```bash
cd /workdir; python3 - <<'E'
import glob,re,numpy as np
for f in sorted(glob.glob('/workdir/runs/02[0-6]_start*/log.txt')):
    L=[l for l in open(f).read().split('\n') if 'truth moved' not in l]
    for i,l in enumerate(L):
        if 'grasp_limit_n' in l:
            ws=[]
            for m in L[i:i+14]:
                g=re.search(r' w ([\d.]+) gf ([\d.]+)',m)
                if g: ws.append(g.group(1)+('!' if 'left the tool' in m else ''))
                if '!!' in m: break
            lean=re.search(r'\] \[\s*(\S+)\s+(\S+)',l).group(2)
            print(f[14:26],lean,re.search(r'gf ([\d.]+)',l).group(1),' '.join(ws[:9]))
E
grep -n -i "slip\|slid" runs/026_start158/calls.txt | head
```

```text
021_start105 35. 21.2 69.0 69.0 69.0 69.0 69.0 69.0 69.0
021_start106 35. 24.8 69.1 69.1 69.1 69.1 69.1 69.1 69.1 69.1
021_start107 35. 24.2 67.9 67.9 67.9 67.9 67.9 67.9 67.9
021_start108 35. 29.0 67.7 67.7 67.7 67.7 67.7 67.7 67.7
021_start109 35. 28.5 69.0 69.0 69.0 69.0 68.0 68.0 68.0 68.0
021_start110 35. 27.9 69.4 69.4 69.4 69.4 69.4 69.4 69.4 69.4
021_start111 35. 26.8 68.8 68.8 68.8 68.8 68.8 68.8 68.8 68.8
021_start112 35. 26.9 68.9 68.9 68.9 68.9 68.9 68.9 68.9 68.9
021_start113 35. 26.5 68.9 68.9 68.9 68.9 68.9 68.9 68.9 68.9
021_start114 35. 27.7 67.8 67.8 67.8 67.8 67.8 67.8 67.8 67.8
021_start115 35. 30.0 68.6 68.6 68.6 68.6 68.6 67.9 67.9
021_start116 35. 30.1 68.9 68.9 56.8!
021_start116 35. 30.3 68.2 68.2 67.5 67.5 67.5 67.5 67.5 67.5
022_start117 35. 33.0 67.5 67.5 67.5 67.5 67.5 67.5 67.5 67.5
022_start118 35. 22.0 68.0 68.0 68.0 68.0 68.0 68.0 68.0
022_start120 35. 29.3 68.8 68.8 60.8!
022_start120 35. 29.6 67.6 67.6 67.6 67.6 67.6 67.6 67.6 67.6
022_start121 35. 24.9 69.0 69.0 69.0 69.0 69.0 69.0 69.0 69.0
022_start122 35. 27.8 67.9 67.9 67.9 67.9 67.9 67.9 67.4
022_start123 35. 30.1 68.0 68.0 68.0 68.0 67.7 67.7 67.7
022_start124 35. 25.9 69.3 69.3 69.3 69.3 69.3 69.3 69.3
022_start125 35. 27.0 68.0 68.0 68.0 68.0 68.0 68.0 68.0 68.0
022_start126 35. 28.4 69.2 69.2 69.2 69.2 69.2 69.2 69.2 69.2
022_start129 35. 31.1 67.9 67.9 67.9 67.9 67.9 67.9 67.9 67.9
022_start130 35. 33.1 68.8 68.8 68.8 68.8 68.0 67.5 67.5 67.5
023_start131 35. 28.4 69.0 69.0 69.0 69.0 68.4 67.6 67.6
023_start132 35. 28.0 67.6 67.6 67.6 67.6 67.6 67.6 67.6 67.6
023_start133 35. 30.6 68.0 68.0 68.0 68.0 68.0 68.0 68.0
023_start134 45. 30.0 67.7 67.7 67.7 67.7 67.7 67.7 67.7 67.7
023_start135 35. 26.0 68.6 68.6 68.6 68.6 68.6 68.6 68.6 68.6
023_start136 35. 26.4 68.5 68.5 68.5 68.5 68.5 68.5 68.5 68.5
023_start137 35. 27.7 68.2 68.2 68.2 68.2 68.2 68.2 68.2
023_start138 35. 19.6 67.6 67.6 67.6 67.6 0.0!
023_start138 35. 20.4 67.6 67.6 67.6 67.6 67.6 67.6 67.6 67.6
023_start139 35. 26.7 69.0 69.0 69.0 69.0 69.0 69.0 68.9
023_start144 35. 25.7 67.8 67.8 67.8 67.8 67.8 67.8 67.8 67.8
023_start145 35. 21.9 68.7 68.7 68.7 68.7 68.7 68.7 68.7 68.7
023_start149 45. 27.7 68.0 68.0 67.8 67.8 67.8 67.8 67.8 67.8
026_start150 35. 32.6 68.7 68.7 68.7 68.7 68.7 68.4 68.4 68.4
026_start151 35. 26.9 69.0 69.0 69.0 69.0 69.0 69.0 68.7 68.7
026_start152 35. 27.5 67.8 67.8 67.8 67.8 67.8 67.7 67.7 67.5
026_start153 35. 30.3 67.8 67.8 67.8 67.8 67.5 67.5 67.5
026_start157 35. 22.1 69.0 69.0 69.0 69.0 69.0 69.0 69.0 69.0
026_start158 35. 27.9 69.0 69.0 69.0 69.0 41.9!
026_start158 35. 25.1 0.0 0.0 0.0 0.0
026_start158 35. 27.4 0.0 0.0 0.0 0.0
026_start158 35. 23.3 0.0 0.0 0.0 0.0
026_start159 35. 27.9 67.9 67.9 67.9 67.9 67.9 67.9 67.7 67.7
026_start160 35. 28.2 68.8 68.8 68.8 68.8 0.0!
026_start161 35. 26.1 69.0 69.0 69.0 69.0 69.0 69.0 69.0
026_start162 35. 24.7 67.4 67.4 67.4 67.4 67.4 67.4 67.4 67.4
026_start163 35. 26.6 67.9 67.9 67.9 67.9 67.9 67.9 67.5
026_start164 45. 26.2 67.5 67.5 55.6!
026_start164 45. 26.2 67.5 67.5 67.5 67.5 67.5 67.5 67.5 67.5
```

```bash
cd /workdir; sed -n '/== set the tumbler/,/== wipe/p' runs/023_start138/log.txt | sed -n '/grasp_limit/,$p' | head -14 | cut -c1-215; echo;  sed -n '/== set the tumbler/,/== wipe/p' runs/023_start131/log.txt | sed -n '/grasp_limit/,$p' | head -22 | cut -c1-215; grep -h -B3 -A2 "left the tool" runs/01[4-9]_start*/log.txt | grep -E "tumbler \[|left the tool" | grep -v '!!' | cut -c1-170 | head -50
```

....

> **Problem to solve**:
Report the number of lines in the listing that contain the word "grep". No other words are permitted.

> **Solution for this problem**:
2